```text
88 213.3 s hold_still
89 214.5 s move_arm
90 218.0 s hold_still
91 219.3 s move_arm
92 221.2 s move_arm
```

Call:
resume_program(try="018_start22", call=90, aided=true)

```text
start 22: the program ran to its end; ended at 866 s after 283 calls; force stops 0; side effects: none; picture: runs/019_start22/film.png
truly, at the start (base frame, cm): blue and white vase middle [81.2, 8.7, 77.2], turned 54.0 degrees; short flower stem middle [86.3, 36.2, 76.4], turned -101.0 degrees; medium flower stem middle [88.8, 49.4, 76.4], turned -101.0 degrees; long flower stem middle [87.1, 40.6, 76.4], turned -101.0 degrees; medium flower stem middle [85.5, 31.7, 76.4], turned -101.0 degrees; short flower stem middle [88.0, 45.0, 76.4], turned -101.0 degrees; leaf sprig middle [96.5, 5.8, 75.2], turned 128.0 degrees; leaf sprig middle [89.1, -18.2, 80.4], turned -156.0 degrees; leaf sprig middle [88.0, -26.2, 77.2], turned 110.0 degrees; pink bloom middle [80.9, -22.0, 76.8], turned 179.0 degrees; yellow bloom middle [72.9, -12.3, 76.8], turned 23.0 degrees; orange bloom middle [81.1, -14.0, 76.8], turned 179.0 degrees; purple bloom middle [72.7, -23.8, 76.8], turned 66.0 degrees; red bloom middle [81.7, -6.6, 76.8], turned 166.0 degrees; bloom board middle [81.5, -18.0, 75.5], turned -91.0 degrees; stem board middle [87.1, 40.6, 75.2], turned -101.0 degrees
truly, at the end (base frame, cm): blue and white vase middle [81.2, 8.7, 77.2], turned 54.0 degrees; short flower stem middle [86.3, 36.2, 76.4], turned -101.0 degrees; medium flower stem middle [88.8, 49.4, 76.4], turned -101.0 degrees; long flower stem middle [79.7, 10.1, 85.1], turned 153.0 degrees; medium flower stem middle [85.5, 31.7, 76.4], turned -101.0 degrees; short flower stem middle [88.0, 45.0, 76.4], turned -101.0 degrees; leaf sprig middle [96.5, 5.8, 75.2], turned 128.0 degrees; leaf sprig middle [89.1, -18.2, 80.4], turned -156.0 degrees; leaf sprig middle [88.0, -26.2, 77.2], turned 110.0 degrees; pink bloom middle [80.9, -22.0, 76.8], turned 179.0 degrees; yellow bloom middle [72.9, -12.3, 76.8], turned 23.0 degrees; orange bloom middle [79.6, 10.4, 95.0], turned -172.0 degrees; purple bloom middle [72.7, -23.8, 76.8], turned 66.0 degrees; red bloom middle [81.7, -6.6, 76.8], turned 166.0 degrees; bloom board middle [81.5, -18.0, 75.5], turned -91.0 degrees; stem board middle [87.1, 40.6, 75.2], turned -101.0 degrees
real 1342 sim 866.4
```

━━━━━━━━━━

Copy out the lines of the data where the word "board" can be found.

truly, at the start (base frame, cm): blue and white vase middle [81.2, 8.7, 77.2], turned 54.0 degrees; short flower stem middle [86.3, 36.2, 76.4], turned -101.0 degrees; medium flower stem middle [88.8, 49.4, 76.4], turned -101.0 degrees; long flower stem middle [87.1, 40.6, 76.4], turned -101.0 degrees; medium flower stem middle [85.5, 31.7, 76.4], turned -101.0 degrees; short flower stem middle [88.0, 45.0, 76.4], turned -101.0 degrees; leaf sprig middle [96.5, 5.8, 75.2], turned 128.0 degrees; leaf sprig middle [89.1, -18.2, 80.4], turned -156.0 degrees; leaf sprig middle [88.0, -26.2, 77.2], turned 110.0 degrees; pink bloom middle [80.9, -22.0, 76.8], turned 179.0 degrees; yellow bloom middle [72.9, -12.3, 76.8], turned 23.0 degrees; orange bloom middle [81.1, -14.0, 76.8], turned 179.0 degrees; purple bloom middle [72.7, -23.8, 76.8], turned 66.0 degrees; red bloom middle [81.7, -6.6, 76.8], turned 166.0 degrees; bloom board middle [81.5, -18.0, 75.5], turned -91.0 degrees; stem board middle [87.1, 40.6, 75.2], turned -101.0 degrees
truly, at the end (base frame, cm): blue and white vase middle [81.2, 8.7, 77.2], turned 54.0 degrees; short flower stem middle [86.3, 36.2, 76.4], turned -101.0 degrees; medium flower stem middle [88.8, 49.4, 76.4], turned -101.0 degrees; long flower stem middle [79.7, 10.1, 85.1], turned 153.0 degrees; medium flower stem middle [85.5, 31.7, 76.4], turned -101.0 degrees; short flower stem middle [88.0, 45.0, 76.4], turned -101.0 degrees; leaf sprig middle [96.5, 5.8, 75.2], turned 128.0 degrees; leaf sprig middle [89.1, -18.2, 80.4], turned -156.0 degrees; leaf sprig middle [88.0, -26.2, 77.2], turned 110.0 degrees; pink bloom middle [80.9, -22.0, 76.8], turned 179.0 degrees; yellow bloom middle [72.9, -12.3, 76.8], turned 23.0 degrees; orange bloom middle [79.6, 10.4, 95.0], turned -172.0 degrees; purple bloom middle [72.7, -23.8, 76.8], turned 66.0 degrees; red bloom middle [81.7, -6.6, 76.8], turned 166.0 degrees; bloom board middle [81.5, -18.0, 75.5], turned -91.0 degrees; stem board middle [87.1, 40.6, 75.2], turned -101.0 degrees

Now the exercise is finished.